Challenging Institutions

The encounter with the feminist movement was crucial for Bernard and, as she put it, made her see the world in a different way. After reading Betty Friedan's The Feminine Mystique (1963), Bernard realized that her life, characterized by single parenting and the difficult balancing of motherhood and work, qualified her as a feminist. The analysis of women's roles in a male-dominated society and the limited opportunities for women became her main line of enquiry. Bernard's later key books include The Sex Game: Communication Between the Sexes (1968), Women and the Public Interest (1971), The Future of Marriage (1972), The Sociology of Community (1973), The Future of Motherhood (1974), and The Female World (1980).

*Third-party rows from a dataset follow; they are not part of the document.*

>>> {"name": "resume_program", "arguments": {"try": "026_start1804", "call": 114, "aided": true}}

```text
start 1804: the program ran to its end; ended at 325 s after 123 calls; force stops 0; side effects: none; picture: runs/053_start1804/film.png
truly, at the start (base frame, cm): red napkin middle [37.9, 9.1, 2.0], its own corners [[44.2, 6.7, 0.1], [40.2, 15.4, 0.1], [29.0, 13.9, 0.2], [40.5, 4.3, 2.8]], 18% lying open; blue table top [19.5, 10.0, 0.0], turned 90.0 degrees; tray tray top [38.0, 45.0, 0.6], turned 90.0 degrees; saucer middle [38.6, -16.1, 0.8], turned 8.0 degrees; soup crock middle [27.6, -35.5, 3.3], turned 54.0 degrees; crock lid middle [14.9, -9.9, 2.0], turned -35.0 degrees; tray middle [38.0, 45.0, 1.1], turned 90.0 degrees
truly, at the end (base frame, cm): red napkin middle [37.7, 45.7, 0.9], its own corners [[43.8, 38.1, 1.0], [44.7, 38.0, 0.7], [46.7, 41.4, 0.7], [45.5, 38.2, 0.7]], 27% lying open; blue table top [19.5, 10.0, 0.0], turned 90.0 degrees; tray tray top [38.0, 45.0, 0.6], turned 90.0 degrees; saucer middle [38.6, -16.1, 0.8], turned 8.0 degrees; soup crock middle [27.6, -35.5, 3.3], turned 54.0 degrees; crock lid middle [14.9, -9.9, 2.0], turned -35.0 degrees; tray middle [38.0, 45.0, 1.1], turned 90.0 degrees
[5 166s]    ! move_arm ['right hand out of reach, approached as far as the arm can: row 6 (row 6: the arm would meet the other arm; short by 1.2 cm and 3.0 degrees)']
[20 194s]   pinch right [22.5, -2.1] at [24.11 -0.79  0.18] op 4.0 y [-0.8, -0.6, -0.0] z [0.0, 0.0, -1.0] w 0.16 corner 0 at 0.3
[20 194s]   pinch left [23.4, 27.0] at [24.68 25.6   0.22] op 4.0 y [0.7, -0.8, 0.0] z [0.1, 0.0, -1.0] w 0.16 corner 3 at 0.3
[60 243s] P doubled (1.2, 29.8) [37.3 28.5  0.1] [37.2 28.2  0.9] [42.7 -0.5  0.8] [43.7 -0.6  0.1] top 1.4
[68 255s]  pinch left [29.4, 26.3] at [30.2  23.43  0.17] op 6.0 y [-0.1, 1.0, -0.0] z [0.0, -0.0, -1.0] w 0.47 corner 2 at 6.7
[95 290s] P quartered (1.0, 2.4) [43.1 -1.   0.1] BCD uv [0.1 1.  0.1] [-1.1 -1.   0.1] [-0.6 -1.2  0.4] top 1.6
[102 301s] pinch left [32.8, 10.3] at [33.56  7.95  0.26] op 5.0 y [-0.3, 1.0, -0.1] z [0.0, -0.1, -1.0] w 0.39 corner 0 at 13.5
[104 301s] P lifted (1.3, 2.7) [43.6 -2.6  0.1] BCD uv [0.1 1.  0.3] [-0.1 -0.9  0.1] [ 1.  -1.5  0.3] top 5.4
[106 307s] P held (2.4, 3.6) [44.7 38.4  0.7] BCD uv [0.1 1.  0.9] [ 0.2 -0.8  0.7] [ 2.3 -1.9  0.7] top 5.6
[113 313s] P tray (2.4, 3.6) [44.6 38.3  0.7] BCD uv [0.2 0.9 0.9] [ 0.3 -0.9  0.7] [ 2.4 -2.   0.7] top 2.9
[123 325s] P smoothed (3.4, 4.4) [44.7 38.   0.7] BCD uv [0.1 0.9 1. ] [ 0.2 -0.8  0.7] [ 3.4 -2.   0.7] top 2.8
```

Families and social organization had been a main concern of Bernard's since her early career, but her feminist turn caused her to conceptualize the power imbalance between men and women in the institutions of marriage and motherhood. Thus, she claimed that men and women experienced marriage in a different way, and that the institution benefits more men than women. In addition, in The Future of Motherhood, she claimed that women should reject child caring as their only major activity and should also refuse the isolation “in which they must perform the role of mother, cut off from help, from one another, from the outside world.” Bernard believed feminism should promote an unsentimental idea of motherhood and lead women to the discovery that their lives should not necessarily be centered on mothering.